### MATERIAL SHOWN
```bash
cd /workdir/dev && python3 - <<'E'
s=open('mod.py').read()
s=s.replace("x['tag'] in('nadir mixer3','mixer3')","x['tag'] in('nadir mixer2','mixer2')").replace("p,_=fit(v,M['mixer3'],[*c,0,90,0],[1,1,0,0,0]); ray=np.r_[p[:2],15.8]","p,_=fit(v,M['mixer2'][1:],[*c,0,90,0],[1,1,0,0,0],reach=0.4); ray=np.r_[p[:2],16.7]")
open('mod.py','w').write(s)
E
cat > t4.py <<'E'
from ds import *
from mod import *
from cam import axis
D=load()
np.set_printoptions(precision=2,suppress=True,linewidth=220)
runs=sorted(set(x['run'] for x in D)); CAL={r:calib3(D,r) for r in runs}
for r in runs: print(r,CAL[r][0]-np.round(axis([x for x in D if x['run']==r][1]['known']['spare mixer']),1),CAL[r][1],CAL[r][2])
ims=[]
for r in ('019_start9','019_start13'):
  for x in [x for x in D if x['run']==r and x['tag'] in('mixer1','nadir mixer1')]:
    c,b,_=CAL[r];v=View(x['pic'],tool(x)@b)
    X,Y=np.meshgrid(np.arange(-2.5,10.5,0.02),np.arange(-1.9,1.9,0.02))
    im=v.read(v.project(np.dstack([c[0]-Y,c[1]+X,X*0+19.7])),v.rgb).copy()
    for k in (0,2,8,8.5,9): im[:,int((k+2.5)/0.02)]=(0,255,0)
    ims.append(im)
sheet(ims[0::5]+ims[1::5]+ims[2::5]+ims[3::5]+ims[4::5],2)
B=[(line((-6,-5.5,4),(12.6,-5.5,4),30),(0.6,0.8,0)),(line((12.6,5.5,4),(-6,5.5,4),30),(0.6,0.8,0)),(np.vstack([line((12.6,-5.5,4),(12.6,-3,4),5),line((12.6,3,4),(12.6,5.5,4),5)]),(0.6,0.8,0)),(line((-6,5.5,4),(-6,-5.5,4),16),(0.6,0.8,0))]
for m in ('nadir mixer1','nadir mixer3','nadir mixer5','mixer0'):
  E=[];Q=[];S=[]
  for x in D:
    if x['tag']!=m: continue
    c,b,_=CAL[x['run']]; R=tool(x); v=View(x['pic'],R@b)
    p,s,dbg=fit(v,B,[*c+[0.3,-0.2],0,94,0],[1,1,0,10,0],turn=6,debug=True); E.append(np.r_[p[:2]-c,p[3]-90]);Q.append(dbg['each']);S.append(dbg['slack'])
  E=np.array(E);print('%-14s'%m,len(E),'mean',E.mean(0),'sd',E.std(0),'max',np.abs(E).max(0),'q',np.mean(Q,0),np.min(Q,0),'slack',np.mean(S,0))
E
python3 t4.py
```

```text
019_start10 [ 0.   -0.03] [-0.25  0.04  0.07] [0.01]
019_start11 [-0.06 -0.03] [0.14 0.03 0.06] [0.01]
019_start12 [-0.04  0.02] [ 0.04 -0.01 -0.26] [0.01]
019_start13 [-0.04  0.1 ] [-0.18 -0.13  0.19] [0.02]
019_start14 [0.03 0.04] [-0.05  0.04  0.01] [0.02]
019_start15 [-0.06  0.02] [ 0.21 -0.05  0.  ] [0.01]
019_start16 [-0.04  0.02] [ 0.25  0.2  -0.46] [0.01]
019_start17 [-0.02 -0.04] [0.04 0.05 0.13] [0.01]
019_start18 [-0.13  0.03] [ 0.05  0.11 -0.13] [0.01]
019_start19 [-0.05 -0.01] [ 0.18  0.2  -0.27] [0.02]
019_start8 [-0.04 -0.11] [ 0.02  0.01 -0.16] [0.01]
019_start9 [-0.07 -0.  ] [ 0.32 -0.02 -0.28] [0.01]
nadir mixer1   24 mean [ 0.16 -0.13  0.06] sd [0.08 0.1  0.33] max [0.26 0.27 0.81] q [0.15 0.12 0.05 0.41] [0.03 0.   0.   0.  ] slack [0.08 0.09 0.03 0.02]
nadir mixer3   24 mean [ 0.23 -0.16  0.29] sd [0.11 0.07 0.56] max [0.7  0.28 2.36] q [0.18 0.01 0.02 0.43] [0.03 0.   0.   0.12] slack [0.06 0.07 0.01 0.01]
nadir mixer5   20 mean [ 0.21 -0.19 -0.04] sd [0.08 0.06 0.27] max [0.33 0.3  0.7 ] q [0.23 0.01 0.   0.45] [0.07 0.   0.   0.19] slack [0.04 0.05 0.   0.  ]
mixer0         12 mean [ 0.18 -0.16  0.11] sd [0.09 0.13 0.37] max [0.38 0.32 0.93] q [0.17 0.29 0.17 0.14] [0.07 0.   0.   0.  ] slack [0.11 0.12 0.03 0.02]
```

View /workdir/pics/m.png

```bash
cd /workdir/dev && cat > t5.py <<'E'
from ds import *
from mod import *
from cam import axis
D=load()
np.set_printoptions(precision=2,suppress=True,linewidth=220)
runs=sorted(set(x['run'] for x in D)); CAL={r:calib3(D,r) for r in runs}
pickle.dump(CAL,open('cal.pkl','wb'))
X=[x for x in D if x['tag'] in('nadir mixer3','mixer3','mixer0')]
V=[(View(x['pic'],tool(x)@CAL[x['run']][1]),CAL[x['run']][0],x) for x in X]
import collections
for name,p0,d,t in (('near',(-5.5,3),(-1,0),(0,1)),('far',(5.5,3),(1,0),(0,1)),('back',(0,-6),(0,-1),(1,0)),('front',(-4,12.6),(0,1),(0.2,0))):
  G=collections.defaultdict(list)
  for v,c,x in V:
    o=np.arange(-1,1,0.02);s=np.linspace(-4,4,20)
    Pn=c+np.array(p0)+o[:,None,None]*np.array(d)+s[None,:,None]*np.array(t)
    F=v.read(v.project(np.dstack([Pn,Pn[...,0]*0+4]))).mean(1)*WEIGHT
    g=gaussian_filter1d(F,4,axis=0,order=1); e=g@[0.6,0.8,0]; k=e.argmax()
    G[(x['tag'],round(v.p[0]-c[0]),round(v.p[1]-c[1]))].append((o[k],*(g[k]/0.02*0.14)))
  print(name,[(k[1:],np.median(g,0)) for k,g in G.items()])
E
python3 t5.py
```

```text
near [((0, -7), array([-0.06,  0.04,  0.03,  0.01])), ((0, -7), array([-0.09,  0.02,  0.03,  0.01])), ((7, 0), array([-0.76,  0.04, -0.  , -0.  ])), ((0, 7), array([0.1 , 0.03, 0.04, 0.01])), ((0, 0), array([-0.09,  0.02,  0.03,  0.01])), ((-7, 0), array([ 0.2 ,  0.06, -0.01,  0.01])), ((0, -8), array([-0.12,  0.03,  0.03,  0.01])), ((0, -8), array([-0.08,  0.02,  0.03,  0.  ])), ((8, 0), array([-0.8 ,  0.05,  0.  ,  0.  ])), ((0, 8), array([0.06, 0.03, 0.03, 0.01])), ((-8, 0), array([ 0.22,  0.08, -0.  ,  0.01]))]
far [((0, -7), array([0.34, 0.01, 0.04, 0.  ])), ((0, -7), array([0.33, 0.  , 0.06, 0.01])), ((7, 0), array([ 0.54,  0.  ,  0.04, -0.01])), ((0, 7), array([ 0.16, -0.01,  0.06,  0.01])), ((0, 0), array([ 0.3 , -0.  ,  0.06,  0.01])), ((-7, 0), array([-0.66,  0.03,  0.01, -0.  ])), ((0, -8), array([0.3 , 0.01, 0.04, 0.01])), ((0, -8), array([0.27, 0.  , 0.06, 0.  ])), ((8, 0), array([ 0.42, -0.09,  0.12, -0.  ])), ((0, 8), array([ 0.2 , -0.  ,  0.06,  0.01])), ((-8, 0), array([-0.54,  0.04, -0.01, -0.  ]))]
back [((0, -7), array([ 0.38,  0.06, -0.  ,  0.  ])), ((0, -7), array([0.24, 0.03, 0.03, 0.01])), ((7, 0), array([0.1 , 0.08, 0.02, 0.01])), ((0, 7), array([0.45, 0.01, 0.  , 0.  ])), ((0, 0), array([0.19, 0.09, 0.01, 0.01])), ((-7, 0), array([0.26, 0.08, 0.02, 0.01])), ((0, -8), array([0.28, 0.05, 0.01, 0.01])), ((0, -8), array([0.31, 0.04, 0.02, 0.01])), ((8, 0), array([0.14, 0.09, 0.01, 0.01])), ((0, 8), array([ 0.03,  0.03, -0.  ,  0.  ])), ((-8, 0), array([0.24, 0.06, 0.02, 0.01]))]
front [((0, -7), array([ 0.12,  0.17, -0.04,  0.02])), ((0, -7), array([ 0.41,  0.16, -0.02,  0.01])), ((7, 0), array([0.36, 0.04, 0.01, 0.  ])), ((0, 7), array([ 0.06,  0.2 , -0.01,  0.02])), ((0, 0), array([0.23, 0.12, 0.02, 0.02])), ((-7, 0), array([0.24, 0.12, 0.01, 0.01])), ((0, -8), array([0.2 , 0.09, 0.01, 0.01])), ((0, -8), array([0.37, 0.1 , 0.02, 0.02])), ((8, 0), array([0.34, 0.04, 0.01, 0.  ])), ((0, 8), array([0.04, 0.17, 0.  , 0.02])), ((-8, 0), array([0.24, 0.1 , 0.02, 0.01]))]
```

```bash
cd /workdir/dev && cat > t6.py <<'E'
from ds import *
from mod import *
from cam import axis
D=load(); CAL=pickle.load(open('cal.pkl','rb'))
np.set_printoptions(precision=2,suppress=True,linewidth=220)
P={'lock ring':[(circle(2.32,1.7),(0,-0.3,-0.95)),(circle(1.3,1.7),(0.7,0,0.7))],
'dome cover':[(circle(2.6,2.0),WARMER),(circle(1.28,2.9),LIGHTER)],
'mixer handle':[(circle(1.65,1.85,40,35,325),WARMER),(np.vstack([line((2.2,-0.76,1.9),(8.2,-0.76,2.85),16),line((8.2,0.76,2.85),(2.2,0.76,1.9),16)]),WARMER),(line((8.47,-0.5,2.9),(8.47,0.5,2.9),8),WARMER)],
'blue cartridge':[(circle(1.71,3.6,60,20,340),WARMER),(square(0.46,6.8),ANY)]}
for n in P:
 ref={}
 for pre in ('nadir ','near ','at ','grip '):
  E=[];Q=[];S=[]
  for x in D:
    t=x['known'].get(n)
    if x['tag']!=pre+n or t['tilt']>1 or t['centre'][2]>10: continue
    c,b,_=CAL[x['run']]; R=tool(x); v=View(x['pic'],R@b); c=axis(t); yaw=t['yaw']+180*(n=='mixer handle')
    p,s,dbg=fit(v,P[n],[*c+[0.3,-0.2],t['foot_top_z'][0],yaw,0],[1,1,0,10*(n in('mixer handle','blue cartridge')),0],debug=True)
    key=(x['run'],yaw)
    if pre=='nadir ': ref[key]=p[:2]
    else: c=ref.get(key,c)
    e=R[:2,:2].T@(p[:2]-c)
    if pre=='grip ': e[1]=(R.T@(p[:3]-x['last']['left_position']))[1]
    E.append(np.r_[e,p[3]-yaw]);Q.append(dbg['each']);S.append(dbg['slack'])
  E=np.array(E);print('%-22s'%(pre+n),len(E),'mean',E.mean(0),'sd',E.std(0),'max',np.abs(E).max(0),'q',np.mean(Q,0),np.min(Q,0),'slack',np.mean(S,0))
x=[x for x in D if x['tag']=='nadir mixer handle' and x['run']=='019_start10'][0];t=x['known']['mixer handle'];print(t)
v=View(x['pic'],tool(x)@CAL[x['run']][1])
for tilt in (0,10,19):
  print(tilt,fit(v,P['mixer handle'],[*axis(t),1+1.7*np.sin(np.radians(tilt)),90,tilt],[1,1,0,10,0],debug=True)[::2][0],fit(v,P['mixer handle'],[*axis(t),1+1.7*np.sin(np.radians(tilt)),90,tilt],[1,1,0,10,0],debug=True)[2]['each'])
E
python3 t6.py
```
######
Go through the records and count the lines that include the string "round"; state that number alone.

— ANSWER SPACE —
2